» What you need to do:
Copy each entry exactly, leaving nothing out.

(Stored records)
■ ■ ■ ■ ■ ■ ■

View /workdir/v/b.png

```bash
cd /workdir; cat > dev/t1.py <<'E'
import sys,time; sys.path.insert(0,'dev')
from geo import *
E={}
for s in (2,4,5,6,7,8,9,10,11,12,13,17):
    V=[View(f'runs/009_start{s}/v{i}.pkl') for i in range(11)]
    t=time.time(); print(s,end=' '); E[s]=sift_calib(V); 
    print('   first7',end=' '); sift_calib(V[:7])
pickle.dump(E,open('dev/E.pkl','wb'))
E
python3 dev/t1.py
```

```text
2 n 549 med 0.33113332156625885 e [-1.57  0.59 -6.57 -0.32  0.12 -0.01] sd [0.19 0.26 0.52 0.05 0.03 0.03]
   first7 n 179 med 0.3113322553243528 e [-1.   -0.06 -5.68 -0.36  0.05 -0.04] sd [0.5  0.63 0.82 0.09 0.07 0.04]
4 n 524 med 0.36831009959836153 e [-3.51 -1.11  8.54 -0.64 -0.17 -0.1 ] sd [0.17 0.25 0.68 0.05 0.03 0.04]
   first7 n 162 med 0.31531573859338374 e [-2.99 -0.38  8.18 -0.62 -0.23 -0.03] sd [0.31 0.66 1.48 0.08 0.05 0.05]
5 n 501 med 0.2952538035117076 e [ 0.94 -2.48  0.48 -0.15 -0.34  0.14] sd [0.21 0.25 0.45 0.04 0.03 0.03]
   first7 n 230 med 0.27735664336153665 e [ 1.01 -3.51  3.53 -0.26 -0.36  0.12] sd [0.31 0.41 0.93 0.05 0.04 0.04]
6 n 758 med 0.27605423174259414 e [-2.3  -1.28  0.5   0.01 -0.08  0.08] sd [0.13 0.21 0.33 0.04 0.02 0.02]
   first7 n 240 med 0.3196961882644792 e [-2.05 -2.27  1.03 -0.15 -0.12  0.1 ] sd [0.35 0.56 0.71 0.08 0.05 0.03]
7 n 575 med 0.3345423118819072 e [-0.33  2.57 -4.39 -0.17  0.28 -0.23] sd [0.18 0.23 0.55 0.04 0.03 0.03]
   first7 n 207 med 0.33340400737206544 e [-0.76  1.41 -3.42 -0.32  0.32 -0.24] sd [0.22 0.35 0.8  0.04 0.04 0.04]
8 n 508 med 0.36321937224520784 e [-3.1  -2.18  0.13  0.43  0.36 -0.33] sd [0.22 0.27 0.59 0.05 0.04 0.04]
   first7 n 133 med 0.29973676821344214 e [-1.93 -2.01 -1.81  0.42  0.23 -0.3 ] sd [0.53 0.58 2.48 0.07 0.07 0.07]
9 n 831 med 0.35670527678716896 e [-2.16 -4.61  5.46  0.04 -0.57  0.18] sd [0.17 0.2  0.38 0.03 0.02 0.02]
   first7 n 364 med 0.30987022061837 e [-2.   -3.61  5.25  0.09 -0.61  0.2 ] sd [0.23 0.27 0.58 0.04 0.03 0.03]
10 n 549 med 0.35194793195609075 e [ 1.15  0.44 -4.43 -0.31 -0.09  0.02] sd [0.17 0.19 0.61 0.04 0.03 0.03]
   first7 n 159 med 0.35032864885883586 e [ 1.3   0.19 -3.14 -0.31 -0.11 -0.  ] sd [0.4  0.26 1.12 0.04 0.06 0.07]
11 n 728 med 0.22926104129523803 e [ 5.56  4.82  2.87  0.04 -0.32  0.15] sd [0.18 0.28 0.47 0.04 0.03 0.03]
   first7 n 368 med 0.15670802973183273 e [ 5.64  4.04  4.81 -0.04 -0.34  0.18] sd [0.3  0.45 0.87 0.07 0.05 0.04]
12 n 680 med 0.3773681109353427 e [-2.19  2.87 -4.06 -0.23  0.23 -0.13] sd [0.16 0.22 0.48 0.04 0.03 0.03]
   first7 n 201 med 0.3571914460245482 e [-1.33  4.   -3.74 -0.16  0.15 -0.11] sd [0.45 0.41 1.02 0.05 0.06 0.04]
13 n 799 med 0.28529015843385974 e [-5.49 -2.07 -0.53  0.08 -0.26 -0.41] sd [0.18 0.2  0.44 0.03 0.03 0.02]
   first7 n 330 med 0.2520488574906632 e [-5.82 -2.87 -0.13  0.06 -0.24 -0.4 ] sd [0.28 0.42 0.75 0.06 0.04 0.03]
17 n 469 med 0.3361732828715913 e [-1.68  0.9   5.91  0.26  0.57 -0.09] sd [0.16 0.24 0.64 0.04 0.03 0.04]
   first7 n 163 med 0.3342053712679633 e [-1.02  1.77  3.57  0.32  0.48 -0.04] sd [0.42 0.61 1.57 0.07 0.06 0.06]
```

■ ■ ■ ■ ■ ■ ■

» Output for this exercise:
View /workdir/v/b.png

```bash
cd /workdir; cat > dev/t1.py <<'E'
import sys,time; sys.path.insert(0,'dev')
from geo import *
E={}
for s in (2,4,5,6,7,8,9,10,11,12,13,17):
    V=[View(f'runs/009_start{s}/v{i}.pkl') for i in range(11)]
    t=time.time(); print(s,end=' '); E[s]=sift_calib(V); 
    print('   first7',end=' '); sift_calib(V[:7])
pickle.dump(E,open('dev/E.pkl','wb'))
E
python3 dev/t1.py
```

```text
2 n 549 med 0.33113332156625885 e [-1.57  0.59 -6.57 -0.32  0.12 -0.01] sd [0.19 0.26 0.52 0.05 0.03 0.03]
   first7 n 179 med 0.3113322553243528 e [-1.   -0.06 -5.68 -0.36  0.05 -0.04] sd [0.5  0.63 0.82 0.09 0.07 0.04]
4 n 524 med 0.36831009959836153 e [-3.51 -1.11  8.54 -0.64 -0.17 -0.1 ] sd [0.17 0.25 0.68 0.05 0.03 0.04]
   first7 n 162 med 0.31531573859338374 e [-2.99 -0.38  8.18 -0.62 -0.23 -0.03] sd [0.31 0.66 1.48 0.08 0.05 0.05]
5 n 501 med 0.2952538035117076 e [ 0.94 -2.48  0.48 -0.15 -0.34  0.14] sd [0.21 0.25 0.45 0.04 0.03 0.03]
   first7 n 230 med 0.27735664336153665 e [ 1.01 -3.51  3.53 -0.26 -0.36  0.12] sd [0.31 0.41 0.93 0.05 0.04 0.04]
6 n 758 med 0.27605423174259414 e [-2.3  -1.28  0.5   0.01 -0.08  0.08] sd [0.13 0.21 0.33 0.04 0.02 0.02]
   first7 n 240 med 0.3196961882644792 e [-2.05 -2.27  1.03 -0.15 -0.12  0.1 ] sd [0.35 0.56 0.71 0.08 0.05 0.03]
7 n 575 med 0.3345423118819072 e [-0.33  2.57 -4.39 -0.17  0.28 -0.23] sd [0.18 0.23 0.55 0.04 0.03 0.03]
   first7 n 207 med 0.33340400737206544 e [-0.76  1.41 -3.42 -0.32  0.32 -0.24] sd [0.22 0.35 0.8  0.04 0.04 0.04]
8 n 508 med 0.36321937224520784 e [-3.1  -2.18  0.13  0.43  0.36 -0.33] sd [0.22 0.27 0.59 0.05 0.04 0.04]
   first7 n 133 med 0.29973676821344214 e [-1.93 -2.01 -1.81  0.42  0.23 -0.3 ] sd [0.53 0.58 2.48 0.07 0.07 0.07]
9 n 831 med 0.35670527678716896 e [-2.16 -4.61  5.46  0.04 -0.57  0.18] sd [0.17 0.2  0.38 0.03 0.02 0.02]
   first7 n 364 med 0.30987022061837 e [-2.   -3.61  5.25  0.09 -0.61  0.2 ] sd [0.23 0.27 0.58 0.04 0.03 0.03]
10 n 549 med 0.35194793195609075 e [ 1.15  0.44 -4.43 -0.31 -0.09  0.02] sd [0.17 0.19 0.61 0.04 0.03 0.03]
   first7 n 159 med 0.35032864885883586 e [ 1.3   0.19 -3.14 -0.31 -0.11 -0.  ] sd [0.4  0.26 1.12 0.04 0.06 0.07]
11 n 728 med 0.22926104129523803 e [ 5.56  4.82  2.87  0.04 -0.32  0.15] sd [0.18 0.28 0.47 0.04 0.03 0.03]
   first7 n 368 med 0.15670802973183273 e [ 5.64  4.04  4.81 -0.04 -0.34  0.18] sd [0.3  0.45 0.87 0.07 0.05 0.04]
12 n 680 med 0.3773681109353427 e [-2.19  2.87 -4.06 -0.23  0.23 -0.13] sd [0.16 0.22 0.48 0.04 0.03 0.03]
   first7 n 201 med 0.3571914460245482 e [-1.33  4.   -3.74 -0.16  0.15 -0.11] sd [0.45 0.41 1.02 0.05 0.06 0.04]
13 n 799 med 0.28529015843385974 e [-5.49 -2.07 -0.53  0.08 -0.26 -0.41] sd [0.18 0.2  0.44 0.03 0.03 0.02]
   first7 n 330 med 0.2520488574906632 e [-5.82 -2.87 -0.13  0.06 -0.24 -0.4 ] sd [0.28 0.42 0.75 0.06 0.04 0.03]
17 n 469 med 0.3361732828715913 e [-1.68  0.9   5.91  0.26  0.57 -0.09] sd [0.16 0.24 0.64 0.04 0.03 0.04]
   first7 n 163 med 0.3342053712679633 e [-1.02  1.77  3.57  0.32  0.48 -0.04] sd [0.42 0.61 1.57 0.07 0.06 0.06]
```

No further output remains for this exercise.